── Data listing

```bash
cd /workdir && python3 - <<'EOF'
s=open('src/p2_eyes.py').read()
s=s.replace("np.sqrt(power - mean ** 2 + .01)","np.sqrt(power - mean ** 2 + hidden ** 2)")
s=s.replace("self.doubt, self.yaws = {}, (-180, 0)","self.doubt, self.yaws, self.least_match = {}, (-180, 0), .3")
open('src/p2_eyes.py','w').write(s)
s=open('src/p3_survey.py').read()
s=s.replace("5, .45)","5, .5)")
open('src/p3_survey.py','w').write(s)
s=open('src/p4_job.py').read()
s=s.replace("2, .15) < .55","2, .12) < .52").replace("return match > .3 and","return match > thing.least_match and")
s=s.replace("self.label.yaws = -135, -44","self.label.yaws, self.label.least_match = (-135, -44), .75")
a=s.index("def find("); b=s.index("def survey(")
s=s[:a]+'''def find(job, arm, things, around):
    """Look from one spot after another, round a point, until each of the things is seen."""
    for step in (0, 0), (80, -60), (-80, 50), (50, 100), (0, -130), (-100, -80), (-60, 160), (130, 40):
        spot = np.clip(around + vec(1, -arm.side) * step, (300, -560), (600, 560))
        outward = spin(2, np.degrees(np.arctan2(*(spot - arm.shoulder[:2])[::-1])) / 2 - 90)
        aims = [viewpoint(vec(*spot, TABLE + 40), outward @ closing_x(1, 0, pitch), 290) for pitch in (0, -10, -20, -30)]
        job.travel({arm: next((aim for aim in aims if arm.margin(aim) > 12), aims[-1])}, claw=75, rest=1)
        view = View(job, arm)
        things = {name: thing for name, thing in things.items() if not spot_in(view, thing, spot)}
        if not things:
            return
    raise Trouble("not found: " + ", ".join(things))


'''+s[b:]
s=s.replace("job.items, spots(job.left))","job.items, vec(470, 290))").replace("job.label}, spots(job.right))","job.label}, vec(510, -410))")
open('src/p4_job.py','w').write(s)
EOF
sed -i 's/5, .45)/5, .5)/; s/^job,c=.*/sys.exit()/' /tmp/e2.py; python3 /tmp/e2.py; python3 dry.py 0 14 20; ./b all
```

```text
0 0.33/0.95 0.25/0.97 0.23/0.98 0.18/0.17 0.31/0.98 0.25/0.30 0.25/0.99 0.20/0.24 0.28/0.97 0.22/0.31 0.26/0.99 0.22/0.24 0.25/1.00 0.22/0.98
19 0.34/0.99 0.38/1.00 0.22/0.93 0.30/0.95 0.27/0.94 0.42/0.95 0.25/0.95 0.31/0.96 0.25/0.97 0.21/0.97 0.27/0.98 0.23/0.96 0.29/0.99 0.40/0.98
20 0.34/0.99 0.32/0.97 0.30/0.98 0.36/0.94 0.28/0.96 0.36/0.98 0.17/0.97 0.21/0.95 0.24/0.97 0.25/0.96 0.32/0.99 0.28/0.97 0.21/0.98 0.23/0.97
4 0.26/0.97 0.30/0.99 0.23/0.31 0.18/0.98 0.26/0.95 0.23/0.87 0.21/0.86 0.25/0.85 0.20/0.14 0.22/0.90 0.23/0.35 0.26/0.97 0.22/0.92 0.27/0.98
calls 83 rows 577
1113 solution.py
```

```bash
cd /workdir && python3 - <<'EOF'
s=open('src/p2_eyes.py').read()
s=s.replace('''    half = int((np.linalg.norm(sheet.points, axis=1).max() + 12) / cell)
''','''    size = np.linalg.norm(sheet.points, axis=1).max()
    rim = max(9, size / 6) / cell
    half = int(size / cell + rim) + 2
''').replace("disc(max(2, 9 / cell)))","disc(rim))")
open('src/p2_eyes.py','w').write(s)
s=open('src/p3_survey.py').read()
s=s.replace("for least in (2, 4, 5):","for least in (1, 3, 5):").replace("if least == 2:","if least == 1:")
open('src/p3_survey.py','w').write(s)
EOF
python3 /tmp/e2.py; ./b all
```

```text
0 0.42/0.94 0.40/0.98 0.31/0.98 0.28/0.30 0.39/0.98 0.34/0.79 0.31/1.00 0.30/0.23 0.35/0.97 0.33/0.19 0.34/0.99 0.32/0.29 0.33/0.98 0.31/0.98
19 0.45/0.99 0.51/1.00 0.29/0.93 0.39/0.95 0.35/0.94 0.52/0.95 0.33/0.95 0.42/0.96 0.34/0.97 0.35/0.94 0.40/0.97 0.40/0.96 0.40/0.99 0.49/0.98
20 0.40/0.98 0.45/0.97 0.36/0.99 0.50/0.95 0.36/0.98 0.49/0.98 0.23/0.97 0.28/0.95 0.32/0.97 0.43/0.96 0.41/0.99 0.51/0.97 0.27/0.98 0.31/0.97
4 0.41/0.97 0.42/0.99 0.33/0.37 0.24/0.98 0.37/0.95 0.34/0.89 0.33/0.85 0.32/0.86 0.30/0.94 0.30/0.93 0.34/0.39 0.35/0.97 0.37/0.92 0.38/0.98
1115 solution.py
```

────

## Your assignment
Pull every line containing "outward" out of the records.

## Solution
        outward = spin(2, np.degrees(np.arctan2(*(spot - arm.shoulder[:2])[::-1])) / 2 - 90)
        aims = [viewpoint(vec(*spot, TABLE + 40), outward @ closing_x(1, 0, pitch), 290) for pitch in (0, -10, -20, -30)]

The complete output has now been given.